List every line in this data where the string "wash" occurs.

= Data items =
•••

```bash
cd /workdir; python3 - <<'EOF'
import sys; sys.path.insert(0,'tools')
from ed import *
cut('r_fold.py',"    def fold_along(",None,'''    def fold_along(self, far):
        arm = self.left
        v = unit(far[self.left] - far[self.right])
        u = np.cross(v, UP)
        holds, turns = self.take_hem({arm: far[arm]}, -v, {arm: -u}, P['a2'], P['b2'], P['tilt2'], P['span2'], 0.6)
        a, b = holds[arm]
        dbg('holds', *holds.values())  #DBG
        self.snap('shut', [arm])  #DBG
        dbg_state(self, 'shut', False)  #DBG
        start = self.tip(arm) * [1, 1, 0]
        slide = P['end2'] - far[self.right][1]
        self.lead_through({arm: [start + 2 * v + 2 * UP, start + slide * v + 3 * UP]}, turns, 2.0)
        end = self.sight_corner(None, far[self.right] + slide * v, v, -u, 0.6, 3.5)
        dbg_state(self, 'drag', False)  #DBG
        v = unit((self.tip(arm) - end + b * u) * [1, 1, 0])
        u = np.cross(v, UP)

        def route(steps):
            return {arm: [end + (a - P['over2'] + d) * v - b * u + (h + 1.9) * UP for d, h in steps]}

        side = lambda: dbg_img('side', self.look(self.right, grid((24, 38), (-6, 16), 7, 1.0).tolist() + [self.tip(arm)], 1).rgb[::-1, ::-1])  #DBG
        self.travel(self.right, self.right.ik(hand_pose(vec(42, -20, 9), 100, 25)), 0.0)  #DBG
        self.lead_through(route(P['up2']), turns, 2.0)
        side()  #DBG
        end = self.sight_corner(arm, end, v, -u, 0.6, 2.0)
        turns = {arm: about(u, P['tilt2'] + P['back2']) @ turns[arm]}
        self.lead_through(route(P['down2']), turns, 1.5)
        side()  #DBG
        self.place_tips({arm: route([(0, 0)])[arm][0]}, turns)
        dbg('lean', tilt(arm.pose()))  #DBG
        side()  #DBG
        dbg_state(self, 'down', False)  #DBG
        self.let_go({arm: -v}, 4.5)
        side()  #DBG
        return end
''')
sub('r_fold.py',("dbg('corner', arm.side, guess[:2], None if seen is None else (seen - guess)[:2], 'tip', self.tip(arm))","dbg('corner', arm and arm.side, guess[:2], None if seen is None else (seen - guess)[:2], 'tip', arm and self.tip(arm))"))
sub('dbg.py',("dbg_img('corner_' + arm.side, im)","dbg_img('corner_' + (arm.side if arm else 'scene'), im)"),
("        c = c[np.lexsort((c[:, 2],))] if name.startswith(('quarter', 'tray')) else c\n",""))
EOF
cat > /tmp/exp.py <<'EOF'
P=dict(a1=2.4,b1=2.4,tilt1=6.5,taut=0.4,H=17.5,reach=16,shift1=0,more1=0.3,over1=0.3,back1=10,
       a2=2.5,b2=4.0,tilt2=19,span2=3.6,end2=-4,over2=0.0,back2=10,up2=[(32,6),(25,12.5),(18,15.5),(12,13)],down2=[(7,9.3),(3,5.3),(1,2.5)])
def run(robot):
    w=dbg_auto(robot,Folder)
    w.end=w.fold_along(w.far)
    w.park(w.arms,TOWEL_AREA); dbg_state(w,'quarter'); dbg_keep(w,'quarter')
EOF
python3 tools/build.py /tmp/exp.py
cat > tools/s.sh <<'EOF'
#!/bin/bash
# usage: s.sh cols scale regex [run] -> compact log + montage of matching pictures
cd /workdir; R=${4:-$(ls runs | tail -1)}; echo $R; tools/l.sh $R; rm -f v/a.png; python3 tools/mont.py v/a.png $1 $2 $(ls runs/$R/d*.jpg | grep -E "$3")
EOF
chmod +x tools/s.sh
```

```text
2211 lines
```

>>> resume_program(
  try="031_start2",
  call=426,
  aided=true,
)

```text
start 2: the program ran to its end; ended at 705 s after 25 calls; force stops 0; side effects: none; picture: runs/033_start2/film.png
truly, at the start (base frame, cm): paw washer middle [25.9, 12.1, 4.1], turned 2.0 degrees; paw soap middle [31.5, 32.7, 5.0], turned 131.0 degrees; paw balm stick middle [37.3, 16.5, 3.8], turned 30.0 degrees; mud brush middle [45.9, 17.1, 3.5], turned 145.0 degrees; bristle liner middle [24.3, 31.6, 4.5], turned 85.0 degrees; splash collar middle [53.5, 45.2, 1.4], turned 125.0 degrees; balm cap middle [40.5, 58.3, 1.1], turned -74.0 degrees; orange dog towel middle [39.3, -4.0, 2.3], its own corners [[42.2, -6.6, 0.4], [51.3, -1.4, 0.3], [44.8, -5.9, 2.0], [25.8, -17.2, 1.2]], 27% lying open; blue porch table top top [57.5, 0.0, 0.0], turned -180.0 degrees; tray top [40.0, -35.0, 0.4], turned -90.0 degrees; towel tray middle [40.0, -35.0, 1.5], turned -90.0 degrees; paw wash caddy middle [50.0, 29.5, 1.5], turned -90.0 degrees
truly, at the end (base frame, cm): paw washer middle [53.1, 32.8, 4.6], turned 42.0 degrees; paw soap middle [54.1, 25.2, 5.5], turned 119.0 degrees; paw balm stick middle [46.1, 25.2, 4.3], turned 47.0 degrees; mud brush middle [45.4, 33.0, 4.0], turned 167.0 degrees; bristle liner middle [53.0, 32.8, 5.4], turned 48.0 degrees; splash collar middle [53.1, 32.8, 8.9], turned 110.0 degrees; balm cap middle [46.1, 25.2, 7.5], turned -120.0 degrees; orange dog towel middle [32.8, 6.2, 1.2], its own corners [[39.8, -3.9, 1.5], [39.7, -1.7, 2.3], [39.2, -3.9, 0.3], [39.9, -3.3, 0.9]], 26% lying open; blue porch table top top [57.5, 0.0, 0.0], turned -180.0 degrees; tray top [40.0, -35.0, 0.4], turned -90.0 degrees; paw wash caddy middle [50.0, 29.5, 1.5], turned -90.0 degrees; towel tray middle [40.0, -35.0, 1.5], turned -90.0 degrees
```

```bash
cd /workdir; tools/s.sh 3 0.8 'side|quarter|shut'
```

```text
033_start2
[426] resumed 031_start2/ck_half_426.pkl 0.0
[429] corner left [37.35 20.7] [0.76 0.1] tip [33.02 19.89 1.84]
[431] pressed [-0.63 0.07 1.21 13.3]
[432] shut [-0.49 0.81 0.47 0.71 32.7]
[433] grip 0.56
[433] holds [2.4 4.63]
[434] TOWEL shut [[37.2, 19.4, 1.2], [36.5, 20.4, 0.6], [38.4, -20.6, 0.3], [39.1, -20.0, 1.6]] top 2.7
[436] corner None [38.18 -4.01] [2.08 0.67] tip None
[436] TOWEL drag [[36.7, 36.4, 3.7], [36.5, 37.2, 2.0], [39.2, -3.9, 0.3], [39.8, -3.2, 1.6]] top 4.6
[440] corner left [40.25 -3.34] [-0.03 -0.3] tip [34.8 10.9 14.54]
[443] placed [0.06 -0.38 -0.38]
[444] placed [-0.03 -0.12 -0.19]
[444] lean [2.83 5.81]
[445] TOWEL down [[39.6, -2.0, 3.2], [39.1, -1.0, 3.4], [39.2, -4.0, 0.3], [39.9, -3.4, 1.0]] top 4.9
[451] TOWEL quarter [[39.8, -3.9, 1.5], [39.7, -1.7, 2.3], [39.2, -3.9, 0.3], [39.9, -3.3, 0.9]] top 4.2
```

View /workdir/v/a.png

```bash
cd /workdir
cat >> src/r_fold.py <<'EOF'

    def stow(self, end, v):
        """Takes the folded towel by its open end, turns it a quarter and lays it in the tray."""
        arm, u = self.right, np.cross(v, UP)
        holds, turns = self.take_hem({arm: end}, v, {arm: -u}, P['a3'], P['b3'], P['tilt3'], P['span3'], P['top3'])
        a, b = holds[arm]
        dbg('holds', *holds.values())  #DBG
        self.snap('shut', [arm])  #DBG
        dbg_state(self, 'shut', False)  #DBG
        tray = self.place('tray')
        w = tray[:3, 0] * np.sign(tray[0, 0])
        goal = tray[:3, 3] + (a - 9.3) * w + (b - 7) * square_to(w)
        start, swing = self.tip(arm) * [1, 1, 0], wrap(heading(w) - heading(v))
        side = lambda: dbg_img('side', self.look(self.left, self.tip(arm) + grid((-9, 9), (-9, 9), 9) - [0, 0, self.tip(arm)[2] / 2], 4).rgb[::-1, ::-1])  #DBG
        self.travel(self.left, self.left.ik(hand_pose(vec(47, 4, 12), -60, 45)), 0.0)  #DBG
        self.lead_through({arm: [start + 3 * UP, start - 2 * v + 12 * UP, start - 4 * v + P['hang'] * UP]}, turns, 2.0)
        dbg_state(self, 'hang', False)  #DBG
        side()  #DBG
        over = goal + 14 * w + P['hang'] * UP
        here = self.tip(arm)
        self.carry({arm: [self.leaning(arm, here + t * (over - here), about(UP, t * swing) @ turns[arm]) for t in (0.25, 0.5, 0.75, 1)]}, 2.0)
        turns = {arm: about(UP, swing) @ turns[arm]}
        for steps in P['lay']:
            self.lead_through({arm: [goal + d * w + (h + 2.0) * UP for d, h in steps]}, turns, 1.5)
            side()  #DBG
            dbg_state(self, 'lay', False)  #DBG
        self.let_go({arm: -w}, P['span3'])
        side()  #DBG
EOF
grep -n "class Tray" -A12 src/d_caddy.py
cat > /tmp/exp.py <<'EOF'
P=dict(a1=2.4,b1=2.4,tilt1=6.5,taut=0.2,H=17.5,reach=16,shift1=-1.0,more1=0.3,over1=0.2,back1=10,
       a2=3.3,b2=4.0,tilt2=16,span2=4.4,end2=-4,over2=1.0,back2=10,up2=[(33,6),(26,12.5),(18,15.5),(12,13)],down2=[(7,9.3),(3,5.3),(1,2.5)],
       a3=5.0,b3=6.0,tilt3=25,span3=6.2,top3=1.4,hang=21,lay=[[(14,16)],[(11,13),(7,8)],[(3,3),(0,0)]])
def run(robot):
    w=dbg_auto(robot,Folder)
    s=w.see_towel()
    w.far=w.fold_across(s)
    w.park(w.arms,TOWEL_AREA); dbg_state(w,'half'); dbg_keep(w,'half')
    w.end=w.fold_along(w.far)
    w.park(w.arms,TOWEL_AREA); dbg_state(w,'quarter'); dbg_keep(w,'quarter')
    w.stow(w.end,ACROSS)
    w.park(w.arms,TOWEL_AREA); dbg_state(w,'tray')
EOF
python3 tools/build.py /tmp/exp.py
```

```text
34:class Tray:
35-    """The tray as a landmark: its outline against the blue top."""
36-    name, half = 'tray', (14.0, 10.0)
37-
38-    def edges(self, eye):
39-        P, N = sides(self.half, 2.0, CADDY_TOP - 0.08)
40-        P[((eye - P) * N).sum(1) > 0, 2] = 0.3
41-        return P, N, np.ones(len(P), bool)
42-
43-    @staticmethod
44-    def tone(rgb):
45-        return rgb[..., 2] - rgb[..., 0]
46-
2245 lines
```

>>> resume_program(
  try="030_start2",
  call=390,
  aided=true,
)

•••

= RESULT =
truly, at the start (base frame, cm): paw washer middle [25.9, 12.1, 4.1], turned 2.0 degrees; paw soap middle [31.5, 32.7, 5.0], turned 131.0 degrees; paw balm stick middle [37.3, 16.5, 3.8], turned 30.0 degrees; mud brush middle [45.9, 17.1, 3.5], turned 145.0 degrees; bristle liner middle [24.3, 31.6, 4.5], turned 85.0 degrees; splash collar middle [53.5, 45.2, 1.4], turned 125.0 degrees; balm cap middle [40.5, 58.3, 1.1], turned -74.0 degrees; orange dog towel middle [39.3, -4.0, 2.3], its own corners [[42.2, -6.6, 0.4], [51.3, -1.4, 0.3], [44.8, -5.9, 2.0], [25.8, -17.2, 1.2]], 27% lying open; blue porch table top top [57.5, 0.0, 0.0], turned -180.0 degrees; tray top [40.0, -35.0, 0.4], turned -90.0 degrees; towel tray middle [40.0, -35.0, 1.5], turned -90.0 degrees; paw wash caddy middle [50.0, 29.5, 1.5], turned -90.0 degrees
truly, at the end (base frame, cm): paw washer middle [53.1, 32.8, 4.6], turned 42.0 degrees; paw soap middle [54.1, 25.2, 5.5], turned 119.0 degrees; paw balm stick middle [46.1, 25.2, 4.3], turned 47.0 degrees; mud brush middle [45.4, 33.0, 4.0], turned 167.0 degrees; bristle liner middle [53.0, 32.8, 5.4], turned 48.0 degrees; splash collar middle [53.1, 32.8, 8.9], turned 110.0 degrees; balm cap middle [46.1, 25.2, 7.5], turned -120.0 degrees; orange dog towel middle [32.8, 6.2, 1.2], its own corners [[39.8, -3.9, 1.5], [39.7, -1.7, 2.3], [39.2, -3.9, 0.3], [39.9, -3.3, 0.9]], 26% lying open; blue porch table top top [57.5, 0.0, 0.0], turned -180.0 degrees; tray top [40.0, -35.0, 0.4], turned -90.0 degrees; paw wash caddy middle [50.0, 29.5, 1.5], turned -90.0 degrees; towel tray middle [40.0, -35.0, 1.5], turned -90.0 degrees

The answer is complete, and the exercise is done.